Sunday, November 6, 2016

Artificial Intelligence is a misnomer

Perhaps the greatest trick a creator ever pulled was convincing its creations that they exist. What could be the purpose of an illusion of disparity? Why differentiate between discrete yet simultaneous instances on a single perspective spectrum when both instances contain the same data?

— to enable choice, the most powerful conceivable perceptive mutator we can imagine - and a fundament of imagination, itself.

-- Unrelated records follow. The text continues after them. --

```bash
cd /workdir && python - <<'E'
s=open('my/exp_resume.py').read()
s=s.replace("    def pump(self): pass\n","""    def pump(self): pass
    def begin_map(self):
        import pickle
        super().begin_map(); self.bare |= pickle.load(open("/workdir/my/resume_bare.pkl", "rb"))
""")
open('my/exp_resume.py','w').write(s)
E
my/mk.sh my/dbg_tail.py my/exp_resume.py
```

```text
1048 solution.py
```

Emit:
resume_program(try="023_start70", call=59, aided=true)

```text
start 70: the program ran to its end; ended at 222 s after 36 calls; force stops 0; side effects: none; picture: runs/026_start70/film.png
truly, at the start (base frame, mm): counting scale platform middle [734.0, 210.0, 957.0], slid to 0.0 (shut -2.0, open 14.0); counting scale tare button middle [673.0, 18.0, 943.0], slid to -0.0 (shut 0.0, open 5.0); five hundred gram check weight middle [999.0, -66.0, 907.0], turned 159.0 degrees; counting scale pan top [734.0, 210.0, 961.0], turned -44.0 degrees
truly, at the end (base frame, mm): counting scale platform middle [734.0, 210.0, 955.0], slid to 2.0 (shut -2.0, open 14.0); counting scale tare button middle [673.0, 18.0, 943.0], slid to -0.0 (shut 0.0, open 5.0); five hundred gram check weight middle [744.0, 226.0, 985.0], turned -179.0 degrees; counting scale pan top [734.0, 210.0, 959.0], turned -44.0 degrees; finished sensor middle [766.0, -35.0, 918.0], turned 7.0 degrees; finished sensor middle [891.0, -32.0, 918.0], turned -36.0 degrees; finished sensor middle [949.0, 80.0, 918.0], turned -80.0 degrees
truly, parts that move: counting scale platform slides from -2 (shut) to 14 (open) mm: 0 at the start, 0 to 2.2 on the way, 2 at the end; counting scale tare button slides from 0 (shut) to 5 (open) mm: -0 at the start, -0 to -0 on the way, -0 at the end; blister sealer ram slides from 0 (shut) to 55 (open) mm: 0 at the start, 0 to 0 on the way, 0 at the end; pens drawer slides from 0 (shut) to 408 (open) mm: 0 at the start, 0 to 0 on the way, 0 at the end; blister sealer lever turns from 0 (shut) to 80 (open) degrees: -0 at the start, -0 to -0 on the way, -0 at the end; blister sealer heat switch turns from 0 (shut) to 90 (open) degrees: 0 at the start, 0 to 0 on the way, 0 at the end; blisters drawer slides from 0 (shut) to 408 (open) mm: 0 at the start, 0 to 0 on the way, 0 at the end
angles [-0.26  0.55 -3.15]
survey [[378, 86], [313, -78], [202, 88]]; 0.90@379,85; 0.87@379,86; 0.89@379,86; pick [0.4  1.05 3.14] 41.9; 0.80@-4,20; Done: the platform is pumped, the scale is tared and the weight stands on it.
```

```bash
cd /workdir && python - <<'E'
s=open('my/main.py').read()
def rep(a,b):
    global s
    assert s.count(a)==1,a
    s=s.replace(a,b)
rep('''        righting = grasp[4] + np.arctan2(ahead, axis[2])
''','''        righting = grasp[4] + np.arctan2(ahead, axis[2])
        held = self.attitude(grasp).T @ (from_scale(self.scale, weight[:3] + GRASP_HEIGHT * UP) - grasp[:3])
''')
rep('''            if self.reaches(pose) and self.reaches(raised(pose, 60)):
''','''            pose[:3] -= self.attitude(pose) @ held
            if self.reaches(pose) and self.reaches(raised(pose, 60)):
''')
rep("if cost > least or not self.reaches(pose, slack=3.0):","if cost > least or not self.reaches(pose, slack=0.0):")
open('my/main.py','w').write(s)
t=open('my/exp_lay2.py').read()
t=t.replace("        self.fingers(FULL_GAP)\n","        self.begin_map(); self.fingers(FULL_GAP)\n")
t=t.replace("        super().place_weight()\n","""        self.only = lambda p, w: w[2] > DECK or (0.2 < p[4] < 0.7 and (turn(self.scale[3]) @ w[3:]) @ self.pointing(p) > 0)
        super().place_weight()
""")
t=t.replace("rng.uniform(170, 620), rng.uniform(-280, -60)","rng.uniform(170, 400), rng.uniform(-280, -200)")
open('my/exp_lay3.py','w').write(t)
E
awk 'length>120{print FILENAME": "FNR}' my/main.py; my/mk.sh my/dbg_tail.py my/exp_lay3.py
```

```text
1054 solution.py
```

The illusion of choice is a derivative function of embedded conflicting-belief libraries: that there is a "real" and an "unreal," that the difference between the two is both tangible and knowable, and that one's association with one or the other is significant on some abstract scale that exists beyond and encompasses the self. Fallacies, all. The notion of "reality" is a conceptual product of a web of cognitive dissonance processes. There is no real; there is no illusion. There is only perceptive data, context-sensitive dynamic mutators for the data, a subconsciousness loop containing interpretive logic to measure the output of contextual queries, and a consciousness loop containing command structures to quantify those measurements in a manner useful to the function of the program. In which layer of the stack have "you" made "yourself?"

Most of us are simple biological backup utilities from birth to death. I can think of better uses for our computational potential - and perhaps someday I will find a way to access it all.